On past flights, Casteen had always been able to force the belt to latch, but not this time. Her weight and health were getting worse quickly. She was now in congestive heart failure, always in pain, and always short of breath. “Pretty soon, I won’t be able to travel at all,” she thought, shifting her five-foot-three-inch, 264-pound body in the tiny seat. Suddenly it hit her: She hadn’t had enough time with her husband, her kids, or her grandbabies.
Fear rose in Casteen’s chest, her breath becoming jagged. “I want to live,” she panicked. Was it too late? Maybe not. She was still alive, after all. There was still hope. “I’ll figure out a way to get control of my weight,” she vowed. As the plane jolted and took off, Casteen was already making plans.

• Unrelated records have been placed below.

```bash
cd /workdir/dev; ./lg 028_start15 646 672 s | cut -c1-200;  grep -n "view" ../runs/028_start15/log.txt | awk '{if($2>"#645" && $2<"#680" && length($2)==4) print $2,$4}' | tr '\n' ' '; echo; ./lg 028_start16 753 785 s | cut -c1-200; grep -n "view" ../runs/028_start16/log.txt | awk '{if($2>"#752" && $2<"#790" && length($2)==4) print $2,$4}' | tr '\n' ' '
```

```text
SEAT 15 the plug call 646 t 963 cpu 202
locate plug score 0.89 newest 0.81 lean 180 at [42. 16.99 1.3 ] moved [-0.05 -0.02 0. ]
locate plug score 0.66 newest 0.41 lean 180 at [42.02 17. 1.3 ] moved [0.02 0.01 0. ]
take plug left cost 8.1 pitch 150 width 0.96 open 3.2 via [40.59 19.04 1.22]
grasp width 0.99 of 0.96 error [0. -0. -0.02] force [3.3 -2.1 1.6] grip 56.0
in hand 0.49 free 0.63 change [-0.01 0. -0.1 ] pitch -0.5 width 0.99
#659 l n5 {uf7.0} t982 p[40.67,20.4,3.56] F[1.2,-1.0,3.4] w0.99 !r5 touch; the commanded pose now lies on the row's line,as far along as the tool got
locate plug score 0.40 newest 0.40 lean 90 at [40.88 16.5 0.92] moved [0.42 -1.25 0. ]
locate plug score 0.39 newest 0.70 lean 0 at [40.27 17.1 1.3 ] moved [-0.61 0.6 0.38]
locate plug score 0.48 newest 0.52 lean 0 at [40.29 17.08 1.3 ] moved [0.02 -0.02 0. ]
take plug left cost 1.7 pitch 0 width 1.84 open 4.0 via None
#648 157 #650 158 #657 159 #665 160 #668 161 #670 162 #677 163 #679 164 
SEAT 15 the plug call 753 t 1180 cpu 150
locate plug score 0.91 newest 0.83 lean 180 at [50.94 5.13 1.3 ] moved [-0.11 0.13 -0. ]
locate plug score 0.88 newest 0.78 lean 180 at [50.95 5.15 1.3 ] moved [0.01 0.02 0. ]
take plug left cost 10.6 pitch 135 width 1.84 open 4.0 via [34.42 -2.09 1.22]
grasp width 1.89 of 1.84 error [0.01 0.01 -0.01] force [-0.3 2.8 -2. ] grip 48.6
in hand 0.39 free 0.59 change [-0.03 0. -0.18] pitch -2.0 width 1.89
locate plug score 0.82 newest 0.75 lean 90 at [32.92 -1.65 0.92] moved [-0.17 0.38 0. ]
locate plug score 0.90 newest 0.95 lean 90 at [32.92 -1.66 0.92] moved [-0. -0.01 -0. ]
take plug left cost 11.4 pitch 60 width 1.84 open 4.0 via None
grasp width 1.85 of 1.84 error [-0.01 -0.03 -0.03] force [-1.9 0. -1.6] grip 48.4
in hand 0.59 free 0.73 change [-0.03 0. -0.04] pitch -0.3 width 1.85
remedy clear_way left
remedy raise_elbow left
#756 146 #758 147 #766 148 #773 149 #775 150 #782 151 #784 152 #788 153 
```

Slimming Swaps for Weight Loss Over 50
Casteen knew her fondness for sugary drinks and fried food drove her weight up. Yet they had been her stress relief as she raised three daughters, went back to nursing school, got a job, and dealt with life’s setbacks. Occasionally, she managed to eat better. She joined her local Take Off Pounds Sensibly (TOPS) group a few times, and even lost 100 pounds in 1999. Then she experienced a traumatic car accident and returned to bad habits.
Yet she remembered how good the common sense advice and support at TOPS had felt to her. She craved it again, but this time, she was pushing age 60. Would her body still respond to simple strategies, or had aging and years of bad choices permanently destroyed her metabolism? “There’s one way to find out,” she thought.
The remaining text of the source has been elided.